President's Update: February 2011
Dear Friend of Indiana University,
Just a few days ago, I helped to announce an important undertaking that, now and in many years to come, will have an extraordinary impact on the health and lives of Hoosiers all across our state—the transition of Clarian Health to Indiana University Health.
More than just a name change, this transition signals a new era in health care for Hoosiers and others across the nation.
As Indiana University reaffirms its partnership with the newly named Indiana University Health—which has evolved and grown into one of the nation’s leading health-care networks—Hoosiers will have enhanced access to the very latest advances in patient care, research, and treatment, state-of-the-art hospitals and health centers, and the nation’s best primary care and specialty physicians. Just last year, 11 IU Health clinical programs were ranked among the top 50 national programs in U.S. News & World Report’s 2010-2011 edition of “America’s Best Hospitals.”
A great partner: Indiana University Health
First formed in 1997 as Clarian Health, Indiana University Health (http://iuhealth.org) continues to support IU’s mission of educational and research excellence. Under the leadership of president and chief executive officer Dan Evans, Indiana University Health will also continue to take the nationally recognized clinical and research capabilities of the IU School of Medicine, the second-largest school of medicine in the nation, to all parts of the state.
Indeed, during the coming year, as each of Clarian’s dozens of facilities across Indiana is renamed an Indiana University Health facility, the impact that IU has on the health and well-being of hundreds of thousands of Hoosiers will become strikingly evident.
Through the educational, research, and clinical activities at our schools of medicine, nursing, dentistry, optometry, social work, and health and rehabilitation science, IU is not only making a dramatic contribution to Hoosier health and social development, it is also developing the state’s economy by providing a highly educated, well-trained workforce. More than 50 percent of Indiana’s physicians, 40 percent of nurses, 90 percent of dentists, and 60 percent of optometrists are trained at IU.

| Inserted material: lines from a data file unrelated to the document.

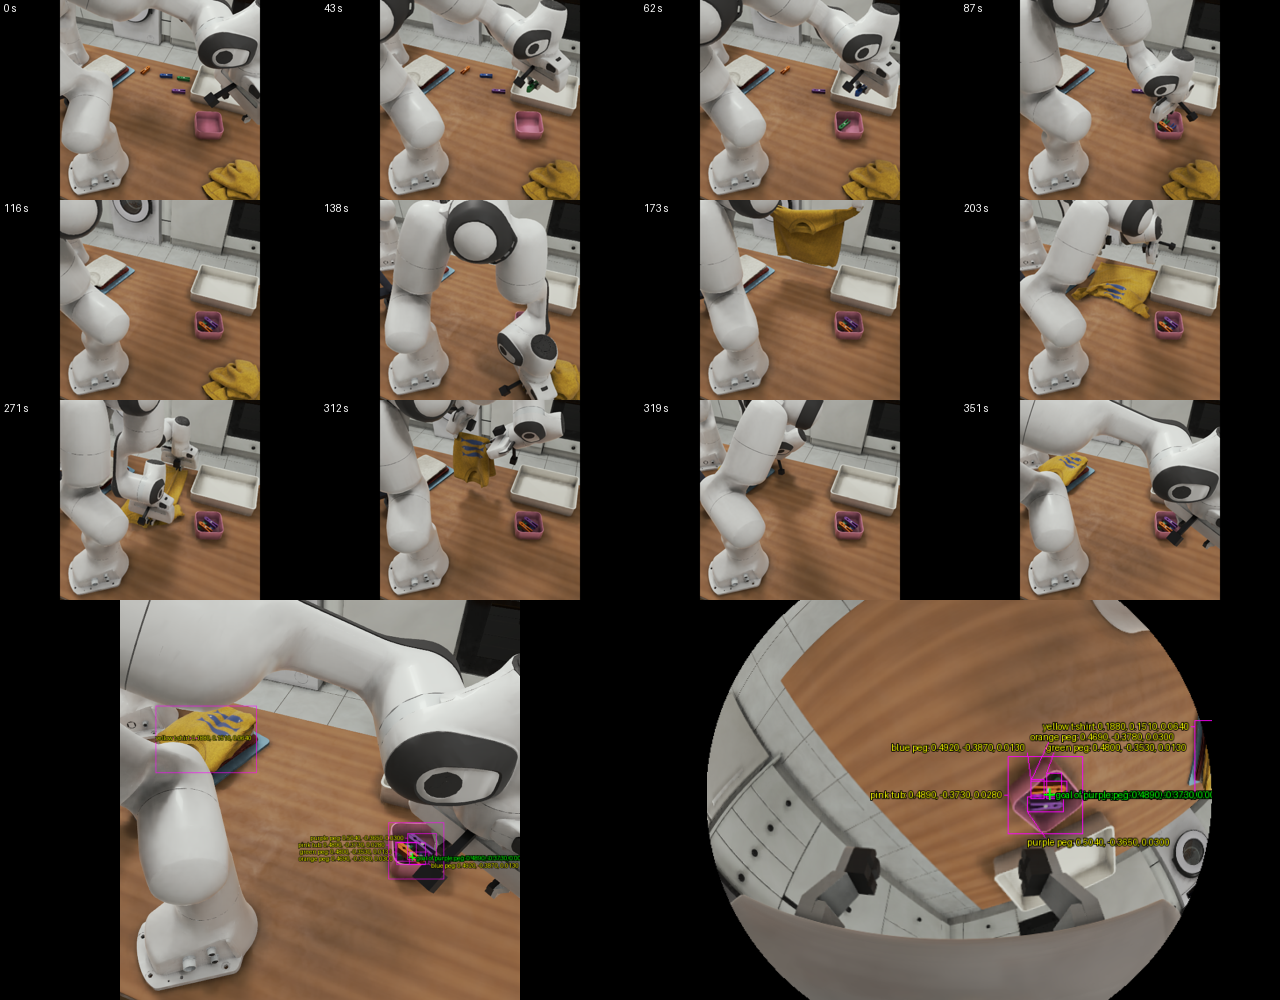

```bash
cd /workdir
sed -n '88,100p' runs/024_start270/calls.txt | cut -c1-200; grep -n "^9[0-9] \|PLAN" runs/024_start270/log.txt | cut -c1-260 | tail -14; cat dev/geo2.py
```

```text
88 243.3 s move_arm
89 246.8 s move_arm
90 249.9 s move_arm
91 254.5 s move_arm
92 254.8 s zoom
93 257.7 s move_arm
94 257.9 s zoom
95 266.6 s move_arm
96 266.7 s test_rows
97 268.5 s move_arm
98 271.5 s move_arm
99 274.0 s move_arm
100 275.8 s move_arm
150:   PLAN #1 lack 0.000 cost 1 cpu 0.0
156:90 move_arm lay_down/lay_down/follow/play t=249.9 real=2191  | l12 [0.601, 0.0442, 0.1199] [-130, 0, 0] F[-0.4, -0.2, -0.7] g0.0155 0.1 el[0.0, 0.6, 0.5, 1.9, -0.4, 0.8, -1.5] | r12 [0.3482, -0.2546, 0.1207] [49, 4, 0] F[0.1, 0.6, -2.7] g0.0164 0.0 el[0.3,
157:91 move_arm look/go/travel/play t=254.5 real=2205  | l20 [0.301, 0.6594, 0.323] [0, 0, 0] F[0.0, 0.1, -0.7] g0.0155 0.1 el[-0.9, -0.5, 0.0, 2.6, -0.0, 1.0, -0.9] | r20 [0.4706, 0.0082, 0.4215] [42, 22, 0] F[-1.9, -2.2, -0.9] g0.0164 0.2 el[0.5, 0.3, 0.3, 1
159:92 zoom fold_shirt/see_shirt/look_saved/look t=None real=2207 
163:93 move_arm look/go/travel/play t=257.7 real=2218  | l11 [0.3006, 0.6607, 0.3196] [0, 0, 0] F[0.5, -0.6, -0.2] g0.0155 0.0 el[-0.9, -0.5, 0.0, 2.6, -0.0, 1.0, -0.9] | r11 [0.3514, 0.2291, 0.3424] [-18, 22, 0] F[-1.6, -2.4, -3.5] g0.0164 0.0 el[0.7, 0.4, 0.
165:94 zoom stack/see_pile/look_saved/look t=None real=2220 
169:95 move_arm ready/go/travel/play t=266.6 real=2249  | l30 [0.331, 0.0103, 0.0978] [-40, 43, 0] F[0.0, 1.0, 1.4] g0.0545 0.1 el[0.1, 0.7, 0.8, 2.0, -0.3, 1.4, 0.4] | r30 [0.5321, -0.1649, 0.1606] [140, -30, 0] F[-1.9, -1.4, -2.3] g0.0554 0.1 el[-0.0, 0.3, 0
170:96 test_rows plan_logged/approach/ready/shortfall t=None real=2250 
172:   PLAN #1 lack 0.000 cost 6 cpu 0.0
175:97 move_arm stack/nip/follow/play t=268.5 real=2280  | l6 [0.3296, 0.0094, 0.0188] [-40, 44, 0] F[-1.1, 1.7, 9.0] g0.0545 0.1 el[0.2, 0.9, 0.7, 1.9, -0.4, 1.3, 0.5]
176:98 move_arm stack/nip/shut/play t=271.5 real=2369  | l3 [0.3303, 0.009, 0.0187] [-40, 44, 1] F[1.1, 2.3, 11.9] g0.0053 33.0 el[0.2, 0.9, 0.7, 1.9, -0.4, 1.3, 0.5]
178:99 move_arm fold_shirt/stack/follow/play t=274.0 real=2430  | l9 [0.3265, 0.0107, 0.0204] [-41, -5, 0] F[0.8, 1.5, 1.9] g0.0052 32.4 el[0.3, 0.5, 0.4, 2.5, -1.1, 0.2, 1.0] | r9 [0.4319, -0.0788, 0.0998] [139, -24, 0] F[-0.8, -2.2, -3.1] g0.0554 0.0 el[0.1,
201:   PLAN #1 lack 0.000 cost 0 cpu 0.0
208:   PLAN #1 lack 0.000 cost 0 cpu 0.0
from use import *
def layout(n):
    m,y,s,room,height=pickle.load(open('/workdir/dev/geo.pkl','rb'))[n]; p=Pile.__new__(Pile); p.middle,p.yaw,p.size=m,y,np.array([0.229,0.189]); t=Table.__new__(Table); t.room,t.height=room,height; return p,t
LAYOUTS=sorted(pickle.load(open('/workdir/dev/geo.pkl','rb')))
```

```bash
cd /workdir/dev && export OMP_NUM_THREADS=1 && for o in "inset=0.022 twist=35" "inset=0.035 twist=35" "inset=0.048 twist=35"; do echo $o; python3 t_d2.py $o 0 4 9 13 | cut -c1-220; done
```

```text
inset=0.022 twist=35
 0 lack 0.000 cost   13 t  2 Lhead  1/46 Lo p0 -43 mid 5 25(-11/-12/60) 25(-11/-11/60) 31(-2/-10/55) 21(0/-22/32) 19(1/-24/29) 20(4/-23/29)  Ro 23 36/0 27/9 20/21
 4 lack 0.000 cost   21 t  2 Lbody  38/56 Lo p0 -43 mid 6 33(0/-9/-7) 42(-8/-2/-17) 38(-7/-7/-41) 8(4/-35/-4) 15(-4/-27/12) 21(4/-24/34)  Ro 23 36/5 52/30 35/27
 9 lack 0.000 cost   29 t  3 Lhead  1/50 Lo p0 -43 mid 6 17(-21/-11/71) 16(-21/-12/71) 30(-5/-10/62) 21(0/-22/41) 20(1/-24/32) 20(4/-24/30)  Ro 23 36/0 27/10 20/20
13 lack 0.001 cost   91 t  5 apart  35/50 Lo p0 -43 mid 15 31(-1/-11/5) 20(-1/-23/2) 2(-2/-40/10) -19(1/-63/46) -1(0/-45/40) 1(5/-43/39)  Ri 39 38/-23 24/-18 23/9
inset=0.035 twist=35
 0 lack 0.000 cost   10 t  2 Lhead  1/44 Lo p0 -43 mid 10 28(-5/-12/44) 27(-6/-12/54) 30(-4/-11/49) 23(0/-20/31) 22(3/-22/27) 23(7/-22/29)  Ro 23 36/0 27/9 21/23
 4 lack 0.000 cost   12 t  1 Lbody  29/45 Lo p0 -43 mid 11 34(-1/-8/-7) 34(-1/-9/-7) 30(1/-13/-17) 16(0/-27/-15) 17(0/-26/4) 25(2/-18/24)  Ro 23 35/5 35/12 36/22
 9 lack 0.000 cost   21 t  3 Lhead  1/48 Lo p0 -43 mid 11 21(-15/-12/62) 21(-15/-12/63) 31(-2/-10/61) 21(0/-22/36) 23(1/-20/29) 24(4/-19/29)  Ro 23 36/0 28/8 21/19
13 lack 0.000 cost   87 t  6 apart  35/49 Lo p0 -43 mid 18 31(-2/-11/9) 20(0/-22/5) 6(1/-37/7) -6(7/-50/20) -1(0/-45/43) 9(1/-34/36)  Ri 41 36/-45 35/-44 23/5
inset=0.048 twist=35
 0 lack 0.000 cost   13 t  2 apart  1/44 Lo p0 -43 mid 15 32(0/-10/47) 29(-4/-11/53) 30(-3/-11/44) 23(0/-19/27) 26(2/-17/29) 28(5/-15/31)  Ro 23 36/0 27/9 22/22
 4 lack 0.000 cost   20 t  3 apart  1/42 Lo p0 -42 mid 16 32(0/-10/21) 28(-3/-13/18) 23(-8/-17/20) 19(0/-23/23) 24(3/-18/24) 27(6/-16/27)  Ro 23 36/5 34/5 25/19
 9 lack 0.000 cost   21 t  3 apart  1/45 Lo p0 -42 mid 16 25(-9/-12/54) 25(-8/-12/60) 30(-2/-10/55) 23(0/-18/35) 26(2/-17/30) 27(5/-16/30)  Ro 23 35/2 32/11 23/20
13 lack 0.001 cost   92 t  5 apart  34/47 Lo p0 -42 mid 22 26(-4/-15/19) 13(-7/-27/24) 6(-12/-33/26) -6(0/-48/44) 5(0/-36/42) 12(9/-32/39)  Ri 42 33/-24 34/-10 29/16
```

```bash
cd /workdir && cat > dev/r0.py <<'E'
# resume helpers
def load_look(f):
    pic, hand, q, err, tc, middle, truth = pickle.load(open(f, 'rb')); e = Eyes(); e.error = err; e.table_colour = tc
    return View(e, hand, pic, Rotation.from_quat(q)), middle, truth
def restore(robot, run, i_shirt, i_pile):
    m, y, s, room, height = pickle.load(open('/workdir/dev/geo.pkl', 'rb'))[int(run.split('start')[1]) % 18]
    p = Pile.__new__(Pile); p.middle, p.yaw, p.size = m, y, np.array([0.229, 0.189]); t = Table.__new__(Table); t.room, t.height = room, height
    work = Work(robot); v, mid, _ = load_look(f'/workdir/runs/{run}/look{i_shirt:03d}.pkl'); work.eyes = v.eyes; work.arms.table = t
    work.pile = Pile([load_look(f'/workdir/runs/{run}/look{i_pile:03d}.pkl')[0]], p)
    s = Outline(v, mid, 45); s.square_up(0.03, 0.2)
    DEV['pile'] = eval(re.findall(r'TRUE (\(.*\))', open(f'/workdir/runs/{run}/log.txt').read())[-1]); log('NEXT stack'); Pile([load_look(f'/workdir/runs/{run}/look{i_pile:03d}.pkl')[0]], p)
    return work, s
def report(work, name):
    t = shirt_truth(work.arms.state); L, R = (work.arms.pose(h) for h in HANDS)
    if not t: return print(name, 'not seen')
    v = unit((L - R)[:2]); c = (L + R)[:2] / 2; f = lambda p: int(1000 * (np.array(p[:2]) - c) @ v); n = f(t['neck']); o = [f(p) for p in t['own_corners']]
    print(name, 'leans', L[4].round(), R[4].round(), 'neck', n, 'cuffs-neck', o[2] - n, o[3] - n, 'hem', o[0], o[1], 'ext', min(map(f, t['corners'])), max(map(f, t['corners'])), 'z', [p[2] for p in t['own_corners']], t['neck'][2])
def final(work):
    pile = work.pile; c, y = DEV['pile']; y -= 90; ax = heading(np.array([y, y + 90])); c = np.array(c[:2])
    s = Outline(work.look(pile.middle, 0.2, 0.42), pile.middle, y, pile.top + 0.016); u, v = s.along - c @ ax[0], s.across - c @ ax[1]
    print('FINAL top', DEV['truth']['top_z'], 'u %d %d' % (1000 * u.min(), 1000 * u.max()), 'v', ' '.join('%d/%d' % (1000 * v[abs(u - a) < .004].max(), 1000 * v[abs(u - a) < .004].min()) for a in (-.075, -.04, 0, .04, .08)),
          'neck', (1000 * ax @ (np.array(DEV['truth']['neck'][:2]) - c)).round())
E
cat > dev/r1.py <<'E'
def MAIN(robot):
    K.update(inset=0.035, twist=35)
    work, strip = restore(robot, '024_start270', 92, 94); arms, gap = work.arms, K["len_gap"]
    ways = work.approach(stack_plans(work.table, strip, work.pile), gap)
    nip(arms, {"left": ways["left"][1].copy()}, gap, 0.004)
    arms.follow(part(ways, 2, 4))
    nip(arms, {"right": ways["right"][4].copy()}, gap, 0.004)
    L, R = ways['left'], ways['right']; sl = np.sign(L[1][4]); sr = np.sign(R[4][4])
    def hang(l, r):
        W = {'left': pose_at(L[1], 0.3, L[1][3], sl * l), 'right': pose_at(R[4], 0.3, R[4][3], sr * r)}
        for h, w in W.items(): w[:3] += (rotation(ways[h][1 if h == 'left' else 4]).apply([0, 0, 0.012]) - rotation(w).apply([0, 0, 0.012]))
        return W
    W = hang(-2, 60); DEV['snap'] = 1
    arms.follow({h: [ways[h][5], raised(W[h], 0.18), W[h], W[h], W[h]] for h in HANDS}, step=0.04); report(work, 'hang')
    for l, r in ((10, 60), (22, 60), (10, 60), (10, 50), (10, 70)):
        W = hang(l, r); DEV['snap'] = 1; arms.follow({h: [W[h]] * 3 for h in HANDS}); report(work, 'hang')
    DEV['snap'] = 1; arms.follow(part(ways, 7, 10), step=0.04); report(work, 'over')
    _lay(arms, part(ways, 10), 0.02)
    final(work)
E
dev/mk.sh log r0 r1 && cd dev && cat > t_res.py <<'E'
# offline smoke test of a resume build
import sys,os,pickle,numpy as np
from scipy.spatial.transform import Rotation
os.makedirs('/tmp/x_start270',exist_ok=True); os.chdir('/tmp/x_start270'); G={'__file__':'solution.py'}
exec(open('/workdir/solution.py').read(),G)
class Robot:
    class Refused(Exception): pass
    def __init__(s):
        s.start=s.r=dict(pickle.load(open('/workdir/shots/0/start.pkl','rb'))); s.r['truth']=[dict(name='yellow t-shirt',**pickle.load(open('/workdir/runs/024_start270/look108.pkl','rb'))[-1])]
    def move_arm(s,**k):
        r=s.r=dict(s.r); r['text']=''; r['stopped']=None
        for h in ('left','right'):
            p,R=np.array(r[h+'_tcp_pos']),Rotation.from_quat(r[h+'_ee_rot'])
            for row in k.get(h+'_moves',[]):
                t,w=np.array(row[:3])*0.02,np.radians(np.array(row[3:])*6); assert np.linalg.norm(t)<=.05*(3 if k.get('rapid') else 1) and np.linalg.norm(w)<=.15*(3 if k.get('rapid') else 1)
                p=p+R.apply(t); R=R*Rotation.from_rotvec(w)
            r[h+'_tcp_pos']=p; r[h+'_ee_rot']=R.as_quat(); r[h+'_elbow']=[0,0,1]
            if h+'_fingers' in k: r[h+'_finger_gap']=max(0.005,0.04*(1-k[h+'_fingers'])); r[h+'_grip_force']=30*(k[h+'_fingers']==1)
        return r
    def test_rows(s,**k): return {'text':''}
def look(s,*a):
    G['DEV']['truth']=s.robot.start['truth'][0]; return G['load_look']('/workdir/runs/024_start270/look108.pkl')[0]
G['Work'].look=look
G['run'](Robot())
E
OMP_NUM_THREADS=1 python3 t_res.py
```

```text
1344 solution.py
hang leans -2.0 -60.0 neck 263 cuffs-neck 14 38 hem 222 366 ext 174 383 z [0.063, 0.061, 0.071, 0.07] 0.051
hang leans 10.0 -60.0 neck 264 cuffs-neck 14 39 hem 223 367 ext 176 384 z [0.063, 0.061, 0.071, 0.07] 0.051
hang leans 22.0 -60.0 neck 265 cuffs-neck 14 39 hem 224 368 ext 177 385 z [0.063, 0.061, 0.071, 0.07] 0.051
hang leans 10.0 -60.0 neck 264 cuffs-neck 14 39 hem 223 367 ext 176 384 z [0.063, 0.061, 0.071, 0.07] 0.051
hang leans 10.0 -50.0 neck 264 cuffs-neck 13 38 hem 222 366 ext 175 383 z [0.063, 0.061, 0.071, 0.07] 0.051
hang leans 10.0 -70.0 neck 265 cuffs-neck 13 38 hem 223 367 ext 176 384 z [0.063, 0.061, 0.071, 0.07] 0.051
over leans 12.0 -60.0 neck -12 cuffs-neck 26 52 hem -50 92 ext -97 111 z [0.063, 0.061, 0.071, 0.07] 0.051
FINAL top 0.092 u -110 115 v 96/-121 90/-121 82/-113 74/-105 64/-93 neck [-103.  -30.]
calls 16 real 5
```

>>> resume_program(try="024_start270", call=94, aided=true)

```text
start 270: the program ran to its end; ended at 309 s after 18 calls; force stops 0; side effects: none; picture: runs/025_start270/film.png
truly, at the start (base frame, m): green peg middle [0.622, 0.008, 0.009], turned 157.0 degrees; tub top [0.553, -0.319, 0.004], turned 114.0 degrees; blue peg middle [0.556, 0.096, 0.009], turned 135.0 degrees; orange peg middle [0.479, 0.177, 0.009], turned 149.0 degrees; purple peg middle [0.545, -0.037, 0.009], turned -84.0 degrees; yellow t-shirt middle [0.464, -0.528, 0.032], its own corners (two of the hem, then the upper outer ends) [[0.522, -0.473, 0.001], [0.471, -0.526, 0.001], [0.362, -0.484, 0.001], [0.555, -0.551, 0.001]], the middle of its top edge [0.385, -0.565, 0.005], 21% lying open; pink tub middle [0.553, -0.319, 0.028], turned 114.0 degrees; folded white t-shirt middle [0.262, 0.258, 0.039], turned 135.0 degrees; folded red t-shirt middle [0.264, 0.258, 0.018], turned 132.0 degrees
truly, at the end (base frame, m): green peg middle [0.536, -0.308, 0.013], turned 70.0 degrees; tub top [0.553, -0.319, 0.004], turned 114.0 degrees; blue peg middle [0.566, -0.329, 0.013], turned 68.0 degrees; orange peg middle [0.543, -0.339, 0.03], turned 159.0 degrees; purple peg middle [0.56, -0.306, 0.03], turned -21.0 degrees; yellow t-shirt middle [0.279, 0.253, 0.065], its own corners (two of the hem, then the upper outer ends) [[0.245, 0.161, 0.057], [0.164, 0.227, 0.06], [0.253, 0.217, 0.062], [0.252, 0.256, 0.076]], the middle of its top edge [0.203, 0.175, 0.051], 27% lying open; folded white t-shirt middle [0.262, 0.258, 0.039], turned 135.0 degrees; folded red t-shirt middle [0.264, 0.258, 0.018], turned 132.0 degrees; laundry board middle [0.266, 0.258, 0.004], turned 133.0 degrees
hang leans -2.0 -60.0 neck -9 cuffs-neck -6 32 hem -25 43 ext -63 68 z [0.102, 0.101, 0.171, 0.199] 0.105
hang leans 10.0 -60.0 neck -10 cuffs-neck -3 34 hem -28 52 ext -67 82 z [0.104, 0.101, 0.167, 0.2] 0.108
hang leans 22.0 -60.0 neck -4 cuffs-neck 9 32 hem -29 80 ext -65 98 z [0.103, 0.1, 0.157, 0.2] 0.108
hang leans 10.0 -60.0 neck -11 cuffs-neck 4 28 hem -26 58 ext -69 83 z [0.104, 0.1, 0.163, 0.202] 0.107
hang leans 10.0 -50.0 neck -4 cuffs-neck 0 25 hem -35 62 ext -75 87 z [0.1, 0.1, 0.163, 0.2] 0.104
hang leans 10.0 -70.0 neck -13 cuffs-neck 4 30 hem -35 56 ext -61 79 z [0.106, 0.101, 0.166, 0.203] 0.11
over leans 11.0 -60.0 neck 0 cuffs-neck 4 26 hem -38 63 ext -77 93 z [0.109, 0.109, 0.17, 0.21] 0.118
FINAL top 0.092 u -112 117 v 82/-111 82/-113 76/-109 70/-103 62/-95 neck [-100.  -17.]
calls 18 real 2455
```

IU’s partnership with Indiana University Health also supports and strengthens the university. With the help of Indiana University Health, we have added 1.2 million square feet of teaching, research, and living space in the past several years. These facilities have created opportunities for faculty, staff, and students alike, and they help the university support the highest quality research, clinical care, education, and workforce development in the health sciences.
Indeed, the long-term success of IU’s clinical programs greatly depends on the success of our partnership with Indiana University Health, as well as on coordinated efforts with our other clinical partners, including Wishard Health System, the Roudebush VA Medical Center, and IU Health Physicians (formerly Indiana Clinic). These partnerships have significant potential to benefit IU’s clinical programs in the form of ever-improving educational venues, research opportunities, and direct financial support.
Furthering a tradition of excellence
The support and the successes of our partners have allowed IU to continue building upon its magnificent tradition of excellence in the health and life sciences, which includes Nobel Prizes for fundamental discoveries about the basic building blocks of life itself, to cures and treatments for deadly diseases such as cancer.
IU’s success in furthering this tradition is also reflected in the amount of external support we have recently received for our research in these areas, as well as in the quality and impact of our efforts. Faculty at the IU School of Medicine received more than $264 million in research grants awarded last fiscal year and have already been awarded more than $173 million in FY 2011.
In just the past few weeks, school researchers have unveiled a potential lead in the development of new anti-cancer agents; a routine blood test that may accurately pinpoint individuals with pre-diabetes conditions; a potential new gene associated with Alzheimer’s disease; and a new model that could result in better treatments for certain hormone deficiency problems in children.
Furthermore, in November, 21 physicians at the medical school were recognized as the best in their field in the recent edition of America’s Top Doctors for Cancer. The physicians practice at the Indiana University Melvin and Bren Simon Cancer Center, IU Hospital, Methodist Hospital, and Riley Hospital for Children, all of which are affiliated with Indiana University Health.
In today’s challenging economic times, exceptional people and partnerships continue to allow IU to pursue its core education and research missions, further its traditions of excellence, and enhance our state. As the partnership between IU and the newly named Indiana University Health continues to grow and prosper, all of us can look forward to a healthier, stronger and more successful Indiana.